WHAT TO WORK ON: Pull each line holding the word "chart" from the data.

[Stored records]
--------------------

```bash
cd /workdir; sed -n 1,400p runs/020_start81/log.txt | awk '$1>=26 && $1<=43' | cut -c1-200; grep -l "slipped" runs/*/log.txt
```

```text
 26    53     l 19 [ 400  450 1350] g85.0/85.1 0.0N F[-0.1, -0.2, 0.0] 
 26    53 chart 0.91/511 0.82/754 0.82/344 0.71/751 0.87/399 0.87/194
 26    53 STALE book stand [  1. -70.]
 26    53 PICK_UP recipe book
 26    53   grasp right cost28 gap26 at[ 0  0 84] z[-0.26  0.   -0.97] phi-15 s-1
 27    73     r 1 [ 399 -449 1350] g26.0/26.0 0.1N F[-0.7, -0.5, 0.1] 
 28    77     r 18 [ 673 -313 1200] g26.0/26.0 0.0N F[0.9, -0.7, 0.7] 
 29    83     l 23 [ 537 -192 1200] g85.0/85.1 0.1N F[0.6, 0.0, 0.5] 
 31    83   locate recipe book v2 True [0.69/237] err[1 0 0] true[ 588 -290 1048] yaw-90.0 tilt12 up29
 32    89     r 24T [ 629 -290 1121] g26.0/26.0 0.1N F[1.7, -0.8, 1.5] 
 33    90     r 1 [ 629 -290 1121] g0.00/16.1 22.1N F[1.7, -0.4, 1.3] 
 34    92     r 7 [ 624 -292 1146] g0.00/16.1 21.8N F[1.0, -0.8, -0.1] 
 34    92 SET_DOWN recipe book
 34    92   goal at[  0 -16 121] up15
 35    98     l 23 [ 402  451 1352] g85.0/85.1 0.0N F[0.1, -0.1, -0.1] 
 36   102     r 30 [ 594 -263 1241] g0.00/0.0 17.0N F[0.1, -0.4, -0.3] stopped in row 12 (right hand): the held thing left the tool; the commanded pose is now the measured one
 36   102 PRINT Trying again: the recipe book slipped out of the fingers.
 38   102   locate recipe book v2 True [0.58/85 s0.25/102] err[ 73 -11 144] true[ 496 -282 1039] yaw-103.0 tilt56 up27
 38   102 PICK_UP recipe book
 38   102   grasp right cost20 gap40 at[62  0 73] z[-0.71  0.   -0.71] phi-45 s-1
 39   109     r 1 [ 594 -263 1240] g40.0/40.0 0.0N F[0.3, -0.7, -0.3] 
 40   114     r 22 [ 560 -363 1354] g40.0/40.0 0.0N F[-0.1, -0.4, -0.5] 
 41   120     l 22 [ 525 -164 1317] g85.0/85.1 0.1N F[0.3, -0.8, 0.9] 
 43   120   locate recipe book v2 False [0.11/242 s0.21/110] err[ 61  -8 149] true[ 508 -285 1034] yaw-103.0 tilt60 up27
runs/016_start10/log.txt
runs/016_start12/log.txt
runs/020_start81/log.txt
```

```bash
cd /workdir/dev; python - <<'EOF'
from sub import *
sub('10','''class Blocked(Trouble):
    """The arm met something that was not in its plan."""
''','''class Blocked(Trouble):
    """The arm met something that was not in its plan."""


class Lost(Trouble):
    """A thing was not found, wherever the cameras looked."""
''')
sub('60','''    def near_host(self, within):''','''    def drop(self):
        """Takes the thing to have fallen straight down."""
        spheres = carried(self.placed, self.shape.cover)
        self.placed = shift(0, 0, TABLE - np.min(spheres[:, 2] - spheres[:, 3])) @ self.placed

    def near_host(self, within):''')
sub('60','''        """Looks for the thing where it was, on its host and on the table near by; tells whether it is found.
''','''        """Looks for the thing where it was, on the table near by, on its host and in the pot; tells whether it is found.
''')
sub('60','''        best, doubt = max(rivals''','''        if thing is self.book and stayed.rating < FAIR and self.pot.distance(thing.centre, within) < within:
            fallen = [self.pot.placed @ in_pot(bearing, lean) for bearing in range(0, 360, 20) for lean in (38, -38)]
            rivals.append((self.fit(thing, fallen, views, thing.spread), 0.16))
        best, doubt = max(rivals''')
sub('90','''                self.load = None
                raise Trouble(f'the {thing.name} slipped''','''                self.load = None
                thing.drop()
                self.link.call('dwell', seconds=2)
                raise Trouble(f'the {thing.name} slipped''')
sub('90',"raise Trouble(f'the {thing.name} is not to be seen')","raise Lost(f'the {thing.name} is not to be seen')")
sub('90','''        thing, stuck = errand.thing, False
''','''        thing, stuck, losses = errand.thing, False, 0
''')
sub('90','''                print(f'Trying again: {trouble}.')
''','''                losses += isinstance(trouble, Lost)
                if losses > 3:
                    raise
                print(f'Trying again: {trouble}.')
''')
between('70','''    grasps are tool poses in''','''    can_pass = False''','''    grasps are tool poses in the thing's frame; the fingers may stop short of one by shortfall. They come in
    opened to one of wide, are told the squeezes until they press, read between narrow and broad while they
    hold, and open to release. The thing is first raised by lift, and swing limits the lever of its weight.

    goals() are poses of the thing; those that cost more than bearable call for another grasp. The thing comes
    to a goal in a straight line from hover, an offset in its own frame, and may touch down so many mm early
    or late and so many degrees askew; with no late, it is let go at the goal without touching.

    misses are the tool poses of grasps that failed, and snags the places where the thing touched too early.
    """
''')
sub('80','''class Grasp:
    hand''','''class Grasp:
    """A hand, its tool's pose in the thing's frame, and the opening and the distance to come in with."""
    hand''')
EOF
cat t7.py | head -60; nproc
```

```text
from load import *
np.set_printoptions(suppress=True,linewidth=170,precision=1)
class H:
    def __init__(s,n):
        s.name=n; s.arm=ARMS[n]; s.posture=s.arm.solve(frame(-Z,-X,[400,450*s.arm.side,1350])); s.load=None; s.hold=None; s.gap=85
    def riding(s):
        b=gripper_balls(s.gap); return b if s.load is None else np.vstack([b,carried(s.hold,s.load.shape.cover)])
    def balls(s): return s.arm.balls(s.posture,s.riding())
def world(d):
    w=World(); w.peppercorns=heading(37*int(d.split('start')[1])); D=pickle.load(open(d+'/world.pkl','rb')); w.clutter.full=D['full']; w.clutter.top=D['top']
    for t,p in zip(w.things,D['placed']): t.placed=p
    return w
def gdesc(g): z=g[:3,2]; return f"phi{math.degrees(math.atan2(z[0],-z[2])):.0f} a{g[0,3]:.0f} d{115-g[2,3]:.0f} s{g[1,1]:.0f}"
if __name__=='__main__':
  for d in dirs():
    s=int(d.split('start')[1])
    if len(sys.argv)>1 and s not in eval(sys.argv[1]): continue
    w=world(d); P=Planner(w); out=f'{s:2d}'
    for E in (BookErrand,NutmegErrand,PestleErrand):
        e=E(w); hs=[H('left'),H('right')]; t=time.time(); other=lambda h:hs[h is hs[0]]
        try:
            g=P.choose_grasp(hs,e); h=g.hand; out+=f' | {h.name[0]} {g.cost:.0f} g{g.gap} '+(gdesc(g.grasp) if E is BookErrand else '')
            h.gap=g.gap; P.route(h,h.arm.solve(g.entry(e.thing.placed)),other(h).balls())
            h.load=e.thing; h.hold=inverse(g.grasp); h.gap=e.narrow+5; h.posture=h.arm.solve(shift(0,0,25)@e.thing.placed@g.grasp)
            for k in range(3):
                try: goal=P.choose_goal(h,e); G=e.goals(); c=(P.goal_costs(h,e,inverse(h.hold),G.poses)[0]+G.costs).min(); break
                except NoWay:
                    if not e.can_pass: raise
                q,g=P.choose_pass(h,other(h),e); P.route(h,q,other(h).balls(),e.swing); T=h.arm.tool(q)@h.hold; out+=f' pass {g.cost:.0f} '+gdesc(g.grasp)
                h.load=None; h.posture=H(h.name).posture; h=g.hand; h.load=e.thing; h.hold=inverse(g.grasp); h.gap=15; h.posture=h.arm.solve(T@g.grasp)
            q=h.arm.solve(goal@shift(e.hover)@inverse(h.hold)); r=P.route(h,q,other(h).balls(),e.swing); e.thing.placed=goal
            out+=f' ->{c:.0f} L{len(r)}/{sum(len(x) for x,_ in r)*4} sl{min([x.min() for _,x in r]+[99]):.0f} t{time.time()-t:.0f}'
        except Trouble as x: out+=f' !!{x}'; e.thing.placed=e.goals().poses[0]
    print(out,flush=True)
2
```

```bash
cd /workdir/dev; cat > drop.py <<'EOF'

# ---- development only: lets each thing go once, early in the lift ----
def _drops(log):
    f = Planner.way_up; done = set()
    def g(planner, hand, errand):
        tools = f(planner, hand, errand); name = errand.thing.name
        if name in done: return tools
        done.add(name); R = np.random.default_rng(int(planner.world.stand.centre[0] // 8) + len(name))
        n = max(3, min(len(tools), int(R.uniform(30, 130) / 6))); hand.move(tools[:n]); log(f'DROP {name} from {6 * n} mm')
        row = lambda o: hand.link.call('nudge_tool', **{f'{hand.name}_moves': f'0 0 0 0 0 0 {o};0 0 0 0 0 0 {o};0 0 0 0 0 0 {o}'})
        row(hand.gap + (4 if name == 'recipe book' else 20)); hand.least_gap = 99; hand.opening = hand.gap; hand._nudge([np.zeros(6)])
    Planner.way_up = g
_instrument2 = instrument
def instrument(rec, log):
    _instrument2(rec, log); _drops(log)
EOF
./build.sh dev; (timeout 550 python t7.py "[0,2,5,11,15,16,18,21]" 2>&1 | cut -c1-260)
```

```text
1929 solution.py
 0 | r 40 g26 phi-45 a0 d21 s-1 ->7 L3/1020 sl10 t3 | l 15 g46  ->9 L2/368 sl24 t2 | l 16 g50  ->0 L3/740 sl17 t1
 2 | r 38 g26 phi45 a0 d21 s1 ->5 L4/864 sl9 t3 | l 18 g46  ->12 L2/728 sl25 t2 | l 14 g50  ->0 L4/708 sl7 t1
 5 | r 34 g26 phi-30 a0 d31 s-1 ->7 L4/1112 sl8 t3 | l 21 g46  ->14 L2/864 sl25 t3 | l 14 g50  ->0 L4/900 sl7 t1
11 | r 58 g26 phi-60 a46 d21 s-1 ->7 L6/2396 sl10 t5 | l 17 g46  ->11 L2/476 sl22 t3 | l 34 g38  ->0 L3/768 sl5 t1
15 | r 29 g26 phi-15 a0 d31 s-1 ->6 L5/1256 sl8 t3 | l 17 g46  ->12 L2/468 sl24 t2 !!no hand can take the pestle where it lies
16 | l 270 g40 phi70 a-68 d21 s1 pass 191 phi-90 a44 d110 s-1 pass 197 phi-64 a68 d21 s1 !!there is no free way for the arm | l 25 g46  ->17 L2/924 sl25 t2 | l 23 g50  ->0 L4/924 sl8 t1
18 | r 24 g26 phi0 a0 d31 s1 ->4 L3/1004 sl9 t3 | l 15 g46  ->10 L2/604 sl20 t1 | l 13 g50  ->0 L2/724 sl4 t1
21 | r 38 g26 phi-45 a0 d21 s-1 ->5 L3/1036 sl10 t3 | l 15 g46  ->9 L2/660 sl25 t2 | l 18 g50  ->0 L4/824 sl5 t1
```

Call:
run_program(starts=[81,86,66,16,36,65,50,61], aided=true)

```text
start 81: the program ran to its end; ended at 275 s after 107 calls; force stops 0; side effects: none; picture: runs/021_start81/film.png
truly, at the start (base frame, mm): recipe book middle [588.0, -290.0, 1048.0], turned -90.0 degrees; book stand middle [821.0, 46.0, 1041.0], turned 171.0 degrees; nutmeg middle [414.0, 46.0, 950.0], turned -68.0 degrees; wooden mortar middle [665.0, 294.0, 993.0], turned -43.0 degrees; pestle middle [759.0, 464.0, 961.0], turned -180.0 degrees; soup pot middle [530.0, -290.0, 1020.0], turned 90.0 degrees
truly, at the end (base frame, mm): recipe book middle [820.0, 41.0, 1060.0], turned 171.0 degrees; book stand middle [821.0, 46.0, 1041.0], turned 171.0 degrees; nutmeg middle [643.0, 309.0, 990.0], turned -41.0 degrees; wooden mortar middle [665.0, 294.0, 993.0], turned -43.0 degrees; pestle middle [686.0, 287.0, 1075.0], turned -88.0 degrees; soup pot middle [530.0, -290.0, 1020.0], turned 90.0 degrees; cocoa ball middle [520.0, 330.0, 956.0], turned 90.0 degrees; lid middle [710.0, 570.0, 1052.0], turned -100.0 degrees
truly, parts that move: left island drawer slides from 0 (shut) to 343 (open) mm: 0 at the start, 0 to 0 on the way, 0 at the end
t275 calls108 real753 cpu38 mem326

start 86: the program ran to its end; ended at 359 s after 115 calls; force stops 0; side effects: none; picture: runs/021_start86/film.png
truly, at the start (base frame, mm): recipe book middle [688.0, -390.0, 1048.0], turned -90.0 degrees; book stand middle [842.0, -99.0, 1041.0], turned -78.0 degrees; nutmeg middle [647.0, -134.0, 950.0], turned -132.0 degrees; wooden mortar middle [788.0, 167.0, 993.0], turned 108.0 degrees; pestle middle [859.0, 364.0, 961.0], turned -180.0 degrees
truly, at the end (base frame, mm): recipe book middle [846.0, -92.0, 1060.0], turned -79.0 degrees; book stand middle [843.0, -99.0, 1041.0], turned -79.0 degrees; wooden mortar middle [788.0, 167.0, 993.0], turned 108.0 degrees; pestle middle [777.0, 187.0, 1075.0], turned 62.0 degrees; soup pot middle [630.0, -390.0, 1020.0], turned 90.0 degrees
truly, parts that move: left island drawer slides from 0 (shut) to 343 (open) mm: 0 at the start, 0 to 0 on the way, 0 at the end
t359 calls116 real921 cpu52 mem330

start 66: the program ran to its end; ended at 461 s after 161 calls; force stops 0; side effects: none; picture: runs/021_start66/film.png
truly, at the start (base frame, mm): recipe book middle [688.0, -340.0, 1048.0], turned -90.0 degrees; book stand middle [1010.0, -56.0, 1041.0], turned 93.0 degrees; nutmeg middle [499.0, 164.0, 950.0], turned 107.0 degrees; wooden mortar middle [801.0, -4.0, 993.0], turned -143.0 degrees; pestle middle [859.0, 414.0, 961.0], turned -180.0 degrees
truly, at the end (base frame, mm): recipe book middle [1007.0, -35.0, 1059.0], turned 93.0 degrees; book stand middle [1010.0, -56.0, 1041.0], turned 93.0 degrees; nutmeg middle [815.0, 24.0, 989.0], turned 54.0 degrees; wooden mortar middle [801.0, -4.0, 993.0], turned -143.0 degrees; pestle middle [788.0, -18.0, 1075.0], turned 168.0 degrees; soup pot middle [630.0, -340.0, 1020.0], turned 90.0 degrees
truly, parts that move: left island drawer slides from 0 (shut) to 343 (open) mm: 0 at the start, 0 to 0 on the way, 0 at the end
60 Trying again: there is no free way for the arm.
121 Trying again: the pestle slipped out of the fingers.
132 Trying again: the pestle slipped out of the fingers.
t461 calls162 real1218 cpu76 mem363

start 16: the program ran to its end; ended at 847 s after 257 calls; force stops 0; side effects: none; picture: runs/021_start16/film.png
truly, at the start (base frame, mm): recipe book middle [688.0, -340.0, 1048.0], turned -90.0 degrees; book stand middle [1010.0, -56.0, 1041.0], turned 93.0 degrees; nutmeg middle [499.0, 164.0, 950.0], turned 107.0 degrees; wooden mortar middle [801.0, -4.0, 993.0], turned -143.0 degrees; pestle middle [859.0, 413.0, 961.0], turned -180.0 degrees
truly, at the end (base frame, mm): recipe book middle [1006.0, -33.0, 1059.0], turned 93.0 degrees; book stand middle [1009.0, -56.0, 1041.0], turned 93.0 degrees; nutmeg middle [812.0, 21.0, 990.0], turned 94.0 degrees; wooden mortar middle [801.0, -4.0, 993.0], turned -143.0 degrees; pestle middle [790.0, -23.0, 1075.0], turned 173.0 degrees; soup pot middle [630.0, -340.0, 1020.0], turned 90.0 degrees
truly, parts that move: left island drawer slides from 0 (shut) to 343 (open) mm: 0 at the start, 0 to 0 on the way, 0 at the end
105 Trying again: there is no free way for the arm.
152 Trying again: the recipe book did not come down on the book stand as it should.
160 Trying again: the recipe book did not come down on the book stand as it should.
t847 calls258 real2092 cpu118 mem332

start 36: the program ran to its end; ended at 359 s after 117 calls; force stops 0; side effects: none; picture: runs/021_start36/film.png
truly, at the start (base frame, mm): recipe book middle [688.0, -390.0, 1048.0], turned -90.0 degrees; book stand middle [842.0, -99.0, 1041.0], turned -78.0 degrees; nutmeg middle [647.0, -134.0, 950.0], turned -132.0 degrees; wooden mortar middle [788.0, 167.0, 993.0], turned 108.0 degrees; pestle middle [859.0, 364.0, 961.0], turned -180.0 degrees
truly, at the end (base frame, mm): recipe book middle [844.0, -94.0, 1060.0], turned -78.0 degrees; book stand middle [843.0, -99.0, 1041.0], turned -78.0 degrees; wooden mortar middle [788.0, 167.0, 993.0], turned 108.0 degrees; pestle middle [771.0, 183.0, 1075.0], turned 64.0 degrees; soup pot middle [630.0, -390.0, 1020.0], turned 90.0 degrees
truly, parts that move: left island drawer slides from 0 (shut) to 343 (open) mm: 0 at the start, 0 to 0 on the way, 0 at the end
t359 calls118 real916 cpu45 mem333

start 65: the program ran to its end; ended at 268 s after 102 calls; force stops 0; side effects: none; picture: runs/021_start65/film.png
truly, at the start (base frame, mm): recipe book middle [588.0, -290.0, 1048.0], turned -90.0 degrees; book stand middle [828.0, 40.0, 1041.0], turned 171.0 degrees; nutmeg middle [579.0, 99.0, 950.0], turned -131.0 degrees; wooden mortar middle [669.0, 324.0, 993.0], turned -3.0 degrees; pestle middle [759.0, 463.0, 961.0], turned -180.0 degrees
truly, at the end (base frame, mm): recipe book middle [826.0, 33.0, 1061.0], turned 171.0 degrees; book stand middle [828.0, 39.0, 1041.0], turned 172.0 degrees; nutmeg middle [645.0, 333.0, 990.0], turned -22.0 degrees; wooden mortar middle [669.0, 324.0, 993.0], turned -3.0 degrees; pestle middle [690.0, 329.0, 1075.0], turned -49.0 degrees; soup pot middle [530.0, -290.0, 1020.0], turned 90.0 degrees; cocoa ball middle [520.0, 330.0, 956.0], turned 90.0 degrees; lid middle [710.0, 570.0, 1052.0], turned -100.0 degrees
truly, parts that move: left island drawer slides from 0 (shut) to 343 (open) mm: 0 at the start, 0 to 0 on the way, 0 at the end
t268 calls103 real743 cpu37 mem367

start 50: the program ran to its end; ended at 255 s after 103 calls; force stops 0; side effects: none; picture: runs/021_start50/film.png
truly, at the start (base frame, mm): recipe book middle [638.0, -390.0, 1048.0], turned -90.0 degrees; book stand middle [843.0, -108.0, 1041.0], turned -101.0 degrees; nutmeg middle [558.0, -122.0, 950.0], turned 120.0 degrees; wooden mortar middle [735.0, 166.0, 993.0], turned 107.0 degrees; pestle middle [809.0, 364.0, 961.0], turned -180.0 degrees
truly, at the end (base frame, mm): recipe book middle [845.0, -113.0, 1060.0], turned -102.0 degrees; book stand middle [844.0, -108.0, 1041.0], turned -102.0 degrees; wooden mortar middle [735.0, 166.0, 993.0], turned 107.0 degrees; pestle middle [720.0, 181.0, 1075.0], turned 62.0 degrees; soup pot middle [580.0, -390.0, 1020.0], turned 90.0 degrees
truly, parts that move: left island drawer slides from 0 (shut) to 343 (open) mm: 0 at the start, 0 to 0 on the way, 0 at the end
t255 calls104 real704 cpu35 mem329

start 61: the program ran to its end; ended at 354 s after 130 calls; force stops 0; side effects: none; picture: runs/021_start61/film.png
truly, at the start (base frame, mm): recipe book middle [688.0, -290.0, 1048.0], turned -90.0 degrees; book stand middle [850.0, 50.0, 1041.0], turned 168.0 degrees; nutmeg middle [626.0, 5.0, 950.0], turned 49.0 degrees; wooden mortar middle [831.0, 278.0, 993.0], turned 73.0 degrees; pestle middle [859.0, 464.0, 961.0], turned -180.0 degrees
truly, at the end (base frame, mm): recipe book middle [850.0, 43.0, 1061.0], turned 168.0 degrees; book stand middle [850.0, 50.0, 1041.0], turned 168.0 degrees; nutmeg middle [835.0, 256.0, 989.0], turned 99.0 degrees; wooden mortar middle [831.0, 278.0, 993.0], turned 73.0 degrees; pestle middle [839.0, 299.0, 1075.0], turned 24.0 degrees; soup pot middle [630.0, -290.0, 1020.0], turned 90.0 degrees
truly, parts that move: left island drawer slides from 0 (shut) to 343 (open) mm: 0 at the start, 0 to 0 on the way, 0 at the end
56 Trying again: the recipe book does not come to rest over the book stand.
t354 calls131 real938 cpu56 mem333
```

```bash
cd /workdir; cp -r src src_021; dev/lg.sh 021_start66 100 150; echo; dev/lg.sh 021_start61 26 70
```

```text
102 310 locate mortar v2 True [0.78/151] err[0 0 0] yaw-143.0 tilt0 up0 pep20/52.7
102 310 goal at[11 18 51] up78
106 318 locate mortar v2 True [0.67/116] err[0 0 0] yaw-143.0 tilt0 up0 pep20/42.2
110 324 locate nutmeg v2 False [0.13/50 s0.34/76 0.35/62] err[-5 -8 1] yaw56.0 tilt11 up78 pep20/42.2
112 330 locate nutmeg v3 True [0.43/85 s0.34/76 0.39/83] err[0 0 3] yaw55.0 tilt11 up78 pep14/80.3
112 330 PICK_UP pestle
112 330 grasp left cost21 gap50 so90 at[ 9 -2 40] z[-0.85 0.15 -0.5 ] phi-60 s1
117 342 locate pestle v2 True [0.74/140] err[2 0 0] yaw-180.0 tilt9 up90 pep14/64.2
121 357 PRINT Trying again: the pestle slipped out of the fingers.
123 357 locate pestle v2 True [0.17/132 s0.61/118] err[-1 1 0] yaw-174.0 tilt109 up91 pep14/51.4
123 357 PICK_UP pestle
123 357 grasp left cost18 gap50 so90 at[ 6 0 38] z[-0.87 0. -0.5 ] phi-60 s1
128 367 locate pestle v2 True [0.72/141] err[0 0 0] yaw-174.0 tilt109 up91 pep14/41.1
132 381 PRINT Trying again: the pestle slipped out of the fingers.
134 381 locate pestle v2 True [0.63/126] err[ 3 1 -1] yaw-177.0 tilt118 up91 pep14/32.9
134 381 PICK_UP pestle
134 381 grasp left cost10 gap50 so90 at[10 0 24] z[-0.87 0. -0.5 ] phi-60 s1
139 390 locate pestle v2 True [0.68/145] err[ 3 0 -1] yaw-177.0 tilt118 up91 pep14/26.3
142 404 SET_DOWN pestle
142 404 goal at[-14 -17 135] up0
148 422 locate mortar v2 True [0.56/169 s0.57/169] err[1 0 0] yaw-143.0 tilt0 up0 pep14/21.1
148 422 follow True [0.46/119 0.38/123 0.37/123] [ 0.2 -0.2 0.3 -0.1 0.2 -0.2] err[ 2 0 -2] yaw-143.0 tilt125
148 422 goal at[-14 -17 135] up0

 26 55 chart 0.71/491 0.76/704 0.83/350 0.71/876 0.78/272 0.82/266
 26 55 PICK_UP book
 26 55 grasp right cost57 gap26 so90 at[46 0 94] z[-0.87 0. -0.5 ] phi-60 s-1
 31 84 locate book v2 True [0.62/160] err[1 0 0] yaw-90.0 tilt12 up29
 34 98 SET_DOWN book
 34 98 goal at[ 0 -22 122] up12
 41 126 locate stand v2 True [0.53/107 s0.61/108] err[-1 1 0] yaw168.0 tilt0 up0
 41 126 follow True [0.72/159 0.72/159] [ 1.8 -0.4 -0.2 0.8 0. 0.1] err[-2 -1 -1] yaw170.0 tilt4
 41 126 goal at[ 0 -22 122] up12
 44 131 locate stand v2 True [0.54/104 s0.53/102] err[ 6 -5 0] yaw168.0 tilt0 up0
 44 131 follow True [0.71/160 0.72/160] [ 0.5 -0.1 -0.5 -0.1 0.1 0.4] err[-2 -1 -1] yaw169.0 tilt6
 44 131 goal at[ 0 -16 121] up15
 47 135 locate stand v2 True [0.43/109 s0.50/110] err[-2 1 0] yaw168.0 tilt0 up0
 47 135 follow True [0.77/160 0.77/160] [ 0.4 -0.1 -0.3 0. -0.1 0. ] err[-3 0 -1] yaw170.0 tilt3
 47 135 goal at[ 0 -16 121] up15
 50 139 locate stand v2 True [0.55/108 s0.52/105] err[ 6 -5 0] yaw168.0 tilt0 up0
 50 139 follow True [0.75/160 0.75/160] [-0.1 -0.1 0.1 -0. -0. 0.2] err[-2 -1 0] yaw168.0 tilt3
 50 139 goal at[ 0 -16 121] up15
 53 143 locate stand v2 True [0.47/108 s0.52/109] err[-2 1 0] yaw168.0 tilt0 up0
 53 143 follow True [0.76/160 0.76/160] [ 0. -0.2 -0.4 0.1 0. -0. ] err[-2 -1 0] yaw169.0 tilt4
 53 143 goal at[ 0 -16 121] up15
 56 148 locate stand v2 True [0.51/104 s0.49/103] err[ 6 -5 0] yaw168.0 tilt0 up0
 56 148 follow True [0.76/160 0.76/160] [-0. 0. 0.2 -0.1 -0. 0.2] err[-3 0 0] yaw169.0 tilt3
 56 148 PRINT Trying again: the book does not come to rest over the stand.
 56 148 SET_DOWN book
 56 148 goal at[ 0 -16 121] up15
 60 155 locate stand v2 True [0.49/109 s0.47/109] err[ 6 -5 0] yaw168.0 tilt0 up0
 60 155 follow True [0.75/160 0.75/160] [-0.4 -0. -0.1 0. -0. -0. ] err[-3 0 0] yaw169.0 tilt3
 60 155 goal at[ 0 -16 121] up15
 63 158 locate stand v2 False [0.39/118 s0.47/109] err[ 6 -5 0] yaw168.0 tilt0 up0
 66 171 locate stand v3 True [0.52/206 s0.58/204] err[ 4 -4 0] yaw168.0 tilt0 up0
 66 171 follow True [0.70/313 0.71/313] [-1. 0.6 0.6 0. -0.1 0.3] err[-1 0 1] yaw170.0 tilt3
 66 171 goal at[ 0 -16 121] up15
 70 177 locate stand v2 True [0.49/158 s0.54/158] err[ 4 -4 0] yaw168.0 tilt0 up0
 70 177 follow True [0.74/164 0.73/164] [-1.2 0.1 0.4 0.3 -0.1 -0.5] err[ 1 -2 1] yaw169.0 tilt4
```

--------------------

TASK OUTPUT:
 26    53 chart 0.91/511 0.82/754 0.82/344 0.71/751 0.87/399 0.87/194
 26 55 chart 0.71/491 0.76/704 0.83/350 0.71/876 0.78/272 0.82/266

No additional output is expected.